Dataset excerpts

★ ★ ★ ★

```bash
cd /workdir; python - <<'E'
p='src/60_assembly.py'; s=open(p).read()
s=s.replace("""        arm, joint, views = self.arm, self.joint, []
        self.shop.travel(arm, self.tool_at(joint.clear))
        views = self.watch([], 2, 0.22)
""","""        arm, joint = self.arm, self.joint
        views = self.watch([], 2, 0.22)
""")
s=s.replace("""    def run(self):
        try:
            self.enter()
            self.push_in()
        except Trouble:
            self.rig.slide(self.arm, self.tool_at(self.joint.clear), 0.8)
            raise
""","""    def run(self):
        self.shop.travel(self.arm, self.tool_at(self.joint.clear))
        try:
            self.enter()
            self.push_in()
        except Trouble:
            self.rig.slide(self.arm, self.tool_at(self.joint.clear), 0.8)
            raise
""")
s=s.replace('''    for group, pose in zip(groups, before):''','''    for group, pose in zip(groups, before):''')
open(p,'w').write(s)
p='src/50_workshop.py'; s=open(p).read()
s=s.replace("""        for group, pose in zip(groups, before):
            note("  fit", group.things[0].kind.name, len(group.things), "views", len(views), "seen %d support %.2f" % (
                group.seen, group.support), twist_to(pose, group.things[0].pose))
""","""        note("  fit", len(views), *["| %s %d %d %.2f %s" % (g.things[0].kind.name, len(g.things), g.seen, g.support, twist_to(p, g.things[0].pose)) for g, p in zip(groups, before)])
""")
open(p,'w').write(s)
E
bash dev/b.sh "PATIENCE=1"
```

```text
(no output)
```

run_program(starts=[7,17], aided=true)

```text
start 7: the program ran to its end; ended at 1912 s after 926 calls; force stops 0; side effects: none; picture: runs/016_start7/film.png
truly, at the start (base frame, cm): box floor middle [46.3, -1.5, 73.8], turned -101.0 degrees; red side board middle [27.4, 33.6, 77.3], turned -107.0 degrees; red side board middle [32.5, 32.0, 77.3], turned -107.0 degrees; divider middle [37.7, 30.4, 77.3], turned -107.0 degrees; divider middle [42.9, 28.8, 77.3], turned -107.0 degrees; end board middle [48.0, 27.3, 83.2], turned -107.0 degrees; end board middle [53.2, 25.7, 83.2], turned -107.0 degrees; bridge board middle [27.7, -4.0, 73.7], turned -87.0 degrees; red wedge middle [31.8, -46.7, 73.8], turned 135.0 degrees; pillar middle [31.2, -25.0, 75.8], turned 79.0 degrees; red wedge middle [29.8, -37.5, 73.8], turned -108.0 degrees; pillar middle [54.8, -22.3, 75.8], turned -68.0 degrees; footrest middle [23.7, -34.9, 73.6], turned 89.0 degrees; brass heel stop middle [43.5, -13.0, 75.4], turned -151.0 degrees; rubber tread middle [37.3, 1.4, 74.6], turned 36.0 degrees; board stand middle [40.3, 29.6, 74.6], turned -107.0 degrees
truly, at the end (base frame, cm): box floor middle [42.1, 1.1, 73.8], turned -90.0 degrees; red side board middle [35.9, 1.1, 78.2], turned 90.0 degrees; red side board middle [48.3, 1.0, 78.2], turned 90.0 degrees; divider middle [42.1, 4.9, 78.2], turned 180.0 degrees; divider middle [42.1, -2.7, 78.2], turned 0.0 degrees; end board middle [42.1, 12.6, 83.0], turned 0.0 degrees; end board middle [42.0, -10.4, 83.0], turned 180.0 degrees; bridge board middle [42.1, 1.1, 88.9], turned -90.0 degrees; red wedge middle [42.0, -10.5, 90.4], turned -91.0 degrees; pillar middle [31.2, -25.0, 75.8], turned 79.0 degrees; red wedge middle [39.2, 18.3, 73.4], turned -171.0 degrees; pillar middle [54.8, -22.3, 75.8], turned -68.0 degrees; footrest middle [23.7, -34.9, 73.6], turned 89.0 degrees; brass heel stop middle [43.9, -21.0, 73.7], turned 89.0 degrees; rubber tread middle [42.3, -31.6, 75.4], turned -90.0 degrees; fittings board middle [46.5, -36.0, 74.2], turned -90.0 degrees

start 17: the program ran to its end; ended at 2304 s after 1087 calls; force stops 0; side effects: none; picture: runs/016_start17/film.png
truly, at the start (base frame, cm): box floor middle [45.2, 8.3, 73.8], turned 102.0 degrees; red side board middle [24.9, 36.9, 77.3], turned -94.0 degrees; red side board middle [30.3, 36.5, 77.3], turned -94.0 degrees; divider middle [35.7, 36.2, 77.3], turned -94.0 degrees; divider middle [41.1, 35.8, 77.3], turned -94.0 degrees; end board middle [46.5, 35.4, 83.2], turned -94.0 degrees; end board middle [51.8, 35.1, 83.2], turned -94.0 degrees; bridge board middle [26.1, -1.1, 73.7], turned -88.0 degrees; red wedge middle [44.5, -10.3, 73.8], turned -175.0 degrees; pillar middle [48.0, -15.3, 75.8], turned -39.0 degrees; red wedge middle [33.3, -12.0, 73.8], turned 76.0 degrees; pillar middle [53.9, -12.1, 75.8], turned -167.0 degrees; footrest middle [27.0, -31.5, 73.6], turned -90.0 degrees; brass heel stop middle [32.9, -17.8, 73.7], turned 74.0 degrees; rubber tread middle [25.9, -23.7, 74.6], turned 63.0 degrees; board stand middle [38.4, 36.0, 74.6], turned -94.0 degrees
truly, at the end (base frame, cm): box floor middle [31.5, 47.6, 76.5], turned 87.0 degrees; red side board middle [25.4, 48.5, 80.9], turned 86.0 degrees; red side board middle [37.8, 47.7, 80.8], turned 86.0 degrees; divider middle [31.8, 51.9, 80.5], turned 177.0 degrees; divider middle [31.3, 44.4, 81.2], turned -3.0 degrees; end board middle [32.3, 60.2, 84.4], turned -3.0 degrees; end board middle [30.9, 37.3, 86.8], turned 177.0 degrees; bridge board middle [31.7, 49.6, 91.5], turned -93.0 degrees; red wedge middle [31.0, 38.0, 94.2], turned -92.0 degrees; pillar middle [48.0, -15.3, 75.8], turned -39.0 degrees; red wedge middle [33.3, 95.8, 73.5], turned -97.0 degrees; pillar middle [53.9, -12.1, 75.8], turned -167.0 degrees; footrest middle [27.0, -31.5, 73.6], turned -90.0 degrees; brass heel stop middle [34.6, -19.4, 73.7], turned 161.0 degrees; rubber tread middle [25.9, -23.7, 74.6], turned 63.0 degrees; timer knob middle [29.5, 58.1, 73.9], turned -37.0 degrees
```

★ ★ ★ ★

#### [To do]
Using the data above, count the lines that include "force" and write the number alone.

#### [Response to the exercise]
2